Pierwsze przymrozki w Holandii
Wczoraj nad ranem po raz pierwszy tej jesieni dało się zauważyć szron na trawie. Termometry w Woensdrecht, w Brabancji pokazały zaś -0,1 stopnia Celsiusa na kilka chwil przed godziną 7 rano. Można więc powiedzieć, iż w Holandii zaczyna się już oficjalnie zimna, deszczowa i mglista pogoda, czy może słońce i wysokie temperatury nie dały jeszcze za wygraną?

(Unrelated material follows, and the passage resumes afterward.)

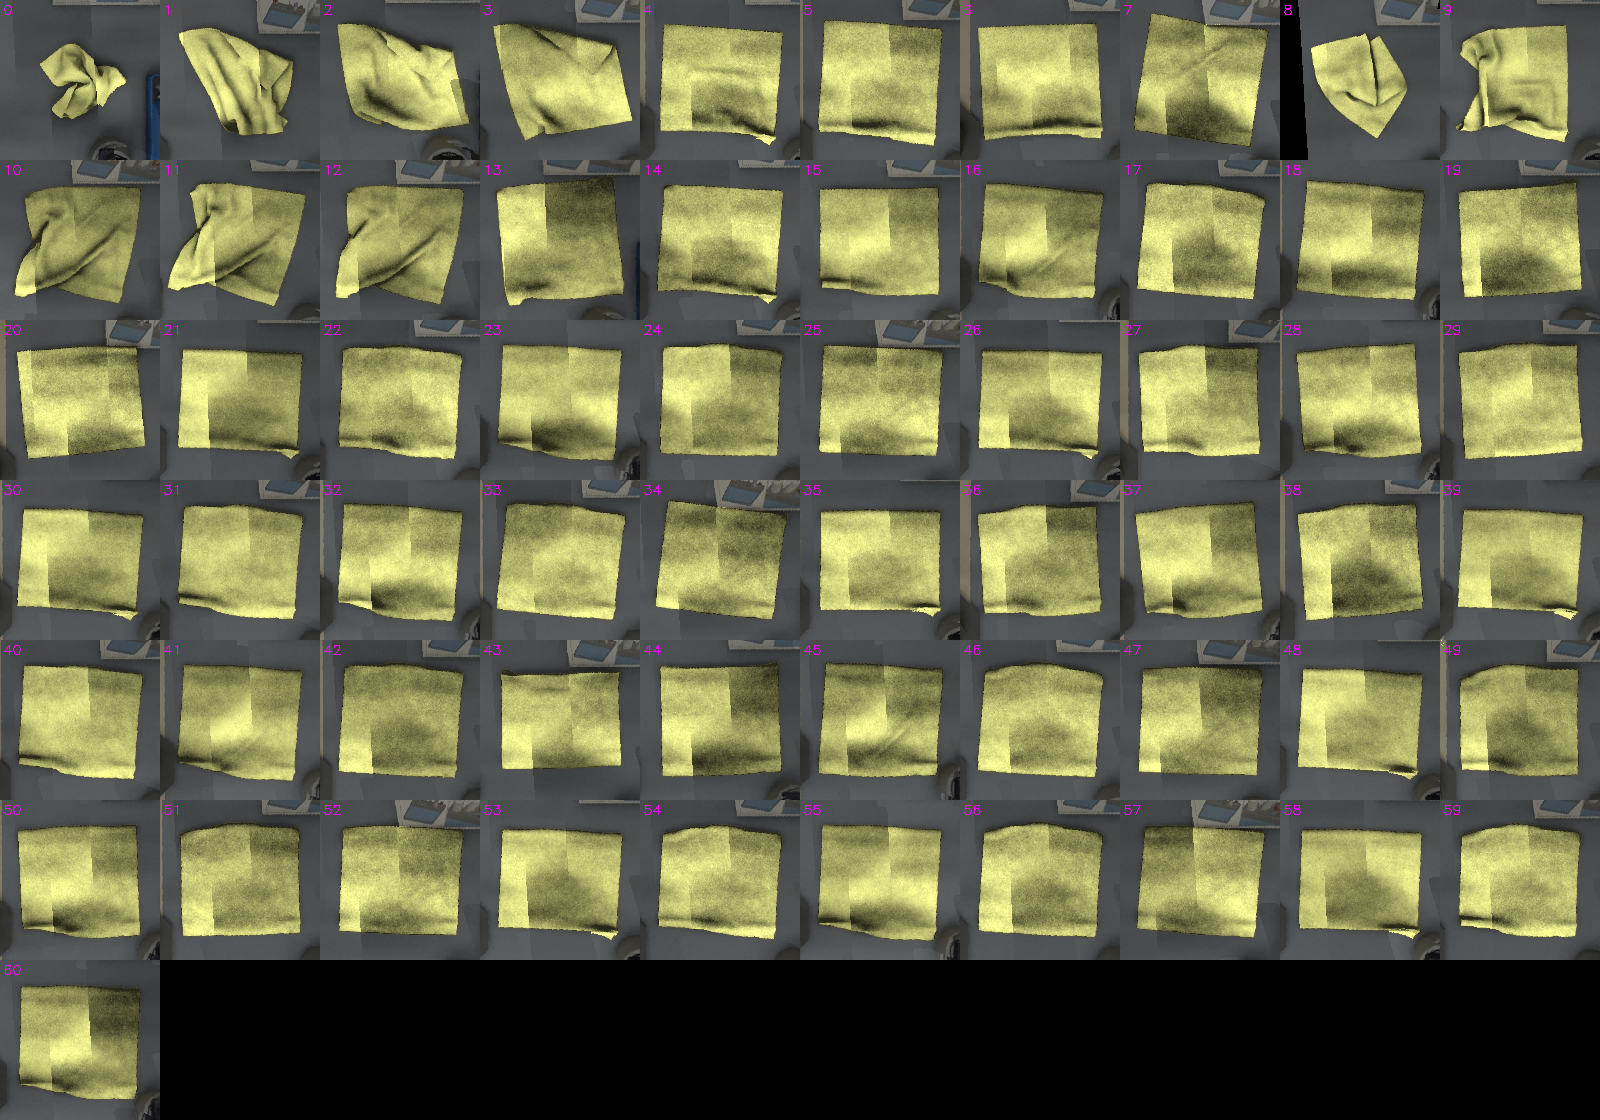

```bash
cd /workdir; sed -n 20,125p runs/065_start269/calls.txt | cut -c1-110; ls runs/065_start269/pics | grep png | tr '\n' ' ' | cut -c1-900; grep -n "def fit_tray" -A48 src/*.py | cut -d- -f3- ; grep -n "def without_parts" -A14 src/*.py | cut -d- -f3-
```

Pierwsze przymrozki od czerwca
Znów mamy przymrozki w Królestwie Niderlandów. Na ujemne temperatury w Holandii nie musieliśmy długo czekać. Ostatni raz słupek rtęci nie przekroczył zera 13 czerwca w Twente. Wtedy przy gruncie termometry wskazały -1,3 stopnia Celsiusa. Później na szczęście szybko zrobiło się dość ciepło.
Tydzień za wcześnie
Przymrozki odnotowane 21 września nie są niczym nowym. Zwykle bowiem słupki rtęci spadają po raz pierwszy poniżej zera w okolicy 28 dnia tego miesiąca. W tym roku miało to więc miejsce tylko tydzień wcześniej. Ponieważ niechlubny rekord należy pod tym względem do 1973 roku. Wtedy to bowiem pierwsze przymrozki po lecie pojawiły się już… latem. 22 sierpnia w Twente rtęć spadła nawet do 2,2 stopnia poniżej 0. W 1993 roku również szron pojawił się jeszcze w sierpniu, a mianowicie 28. Zdarzały się jednak również lata, w których mieszkańcy Niderlandów długo cieszyli się słoneczną, ciepłą pogodą przywodzącą na myśl złotą polską jesień. Tak było w 2014 roku, kiedy to pierwszy przymrozek odnotowano w Eindhoven dopiero 5 listopada.
Zima się zbliża
Czy wczorajsze przymrozki wieszczą rychłe nadejście zimy? Czy trzeba wyciągać futra i grube pikowane kurtki? Na szczęście jeszcze nie. Temperatury w najbliższych dniach mają sięgać 18-19, a miejscami nawet 21 stopni. Nie oznacza to jednak, iż w nocy na otwartych, nieosłoniętych terenach smaganych wiatrem nie pojawią się przygruntowe przymrozki. Niskie temperatury w połączeniu z dużą wilgocią mogą spowodować powstawanie wielu mgieł, które utrudnią jazdę i zwiększą ryzyko wypadków. Tak więc dla własnego bezpieczeństwa jadąc rano do pracy, warto ściągnąć nogę z gazu.
Warto również zadbać o witaminy. Wchodzimy bowiem również powoli w sezon grypowy.